Je savais cela par M. Perrier, un ancien maître d'école devenu agent d'assurances,—notre client pour le lait. M. Perrier lisait le journal et, à chaque fois qu'il se passait quelque chose d'important, il en faisait part à ma femme avec mission de me le rapporter.
C'est ainsi que j'eus connaissance de la révolution de février 1848. Cela me fit souvenir qu'au temps où j'étais pâtre dans la Breure du Garibier, j'avais entendu dire par les scieurs de long quelque chose d'analogue: Paris en révolution, un roi chassé et remplacé par un autre qui s'appelait Louis-Philippe, le drapeau tricolore à la place du drapeau blanc.
Étant allé le lendemain faire la tournée de lait, j'en parlai à M. Perrier qui m'expliqua qu'on venait précisément de mettre à la porte ce roi Louis-Philippe et que nous avions maintenant la République. Il m'indiqua même la différence entre les deux formes de gouvernement.

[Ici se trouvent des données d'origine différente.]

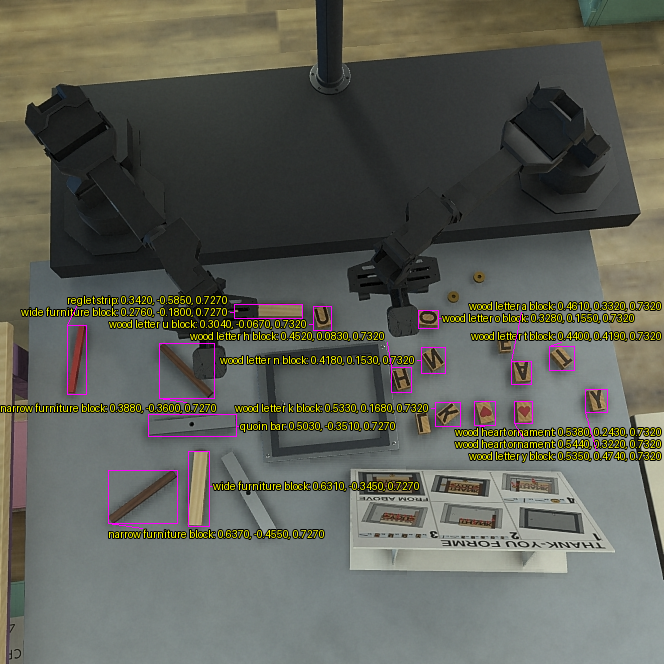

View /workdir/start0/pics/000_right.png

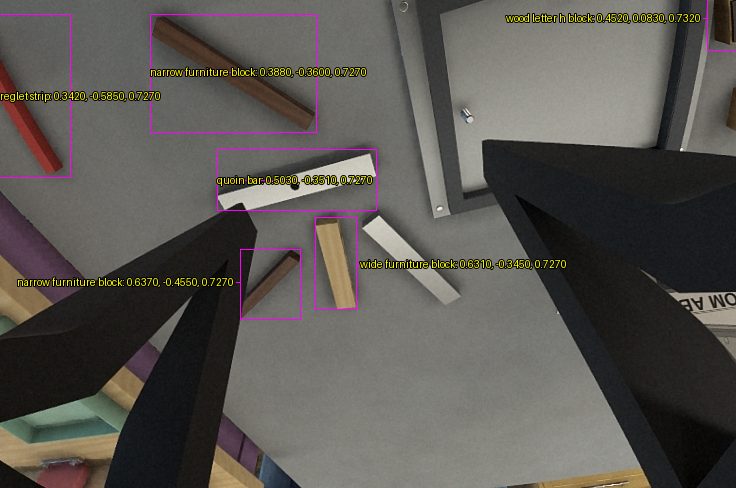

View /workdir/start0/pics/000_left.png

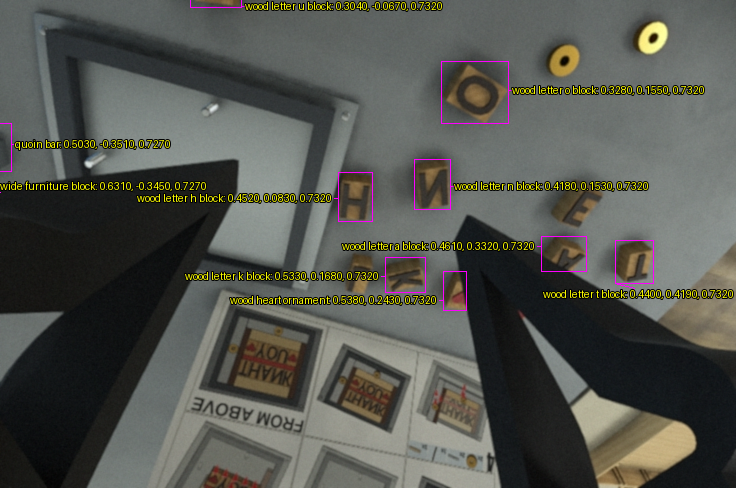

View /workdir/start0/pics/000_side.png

A la campagne, on ne s'inquiète guère de ces choses-là. Que ce soit Pierre ou Paul qui soit en tête, on n'en a pas moins à faire face aux mêmes besognes et à lutter contre des misères analogues. Pourtant ce changement de régime eut un certain retentissement.
Tout de suite je sus gré à la République de supprimer l'impôt sur le sel. On le payait auparavant cinq et six sous la livre, et on le ménageait presque autant que le beurre. Après, il ne se vendit plus que deux sous. Quelle canaillerie, de laisser subsister un impôt énorme sur une matière de première nécessité, dont le pauvre, pas plus que le riche, ne pouvait se passer!
Le suffrage universel fut une autre innovation sans doute heureuse. Je savais que les ouvriers des villes faisaient grand cas de cela et j'en ai compris plus tard la raison. Mais, à ce moment, je ne trouvais pas que le droit de vote fût une chose d'aussi grande importance que la suppression de l'impôt sur le sel!
Comme bien on pense, ces réformes ne faisaient pas plaisir aux riches. Les céréales augmentant toujours, on accusait les gros bourgeois d'en accumuler des provisions considérables et de les faire jeter à la mer, dans le but de provoquer la famine, en haine du gouvernement nouveau. A tort ou à raison, je ne sais…
Il y eut bientôt des élections pour nommer les députés. Je reçus plusieurs papiers à cette occasion, et m'en fus trouver M. Perrier pour me les faire lire. Les candidats républicains parlaient de liberté, de justice, de bonheur du peuple et promettaient la création d'écoles et de routes, la diminution du temps de service, l'assistance aux infirmes et aux vieillards pauvres. Les conservateurs voulaient la France unie et prospère dans l'ordre et la paix; ils conseillaient de se méfier des utopistes révolutionnaires enclins à tout bouleverser, à faire table rase de nos traditions séculaires et à nous conduire aux abîmes. J'étais loin de comprendre le sens exact de toutes ces belles phrases. Mais il me parut cependant que les conservateurs usaient de grands mots assez vides de sens, alors que leurs concurrents émettaient quelques bonnes idées pratiques. Je confiai à M. Perrier ma manière de voir et il m'approuva en plein:
—Dites-le bien à vos amis, à vos voisins, il n'y a que les républicains qui aient le désir de voir améliorer votre situation. Les autres sont de gros bourgeois qui trouvent excellent l'ancien ordre de choses; ils ont lieu d'être contents de leur sort, et croyez que le sort des autres leur importe peu.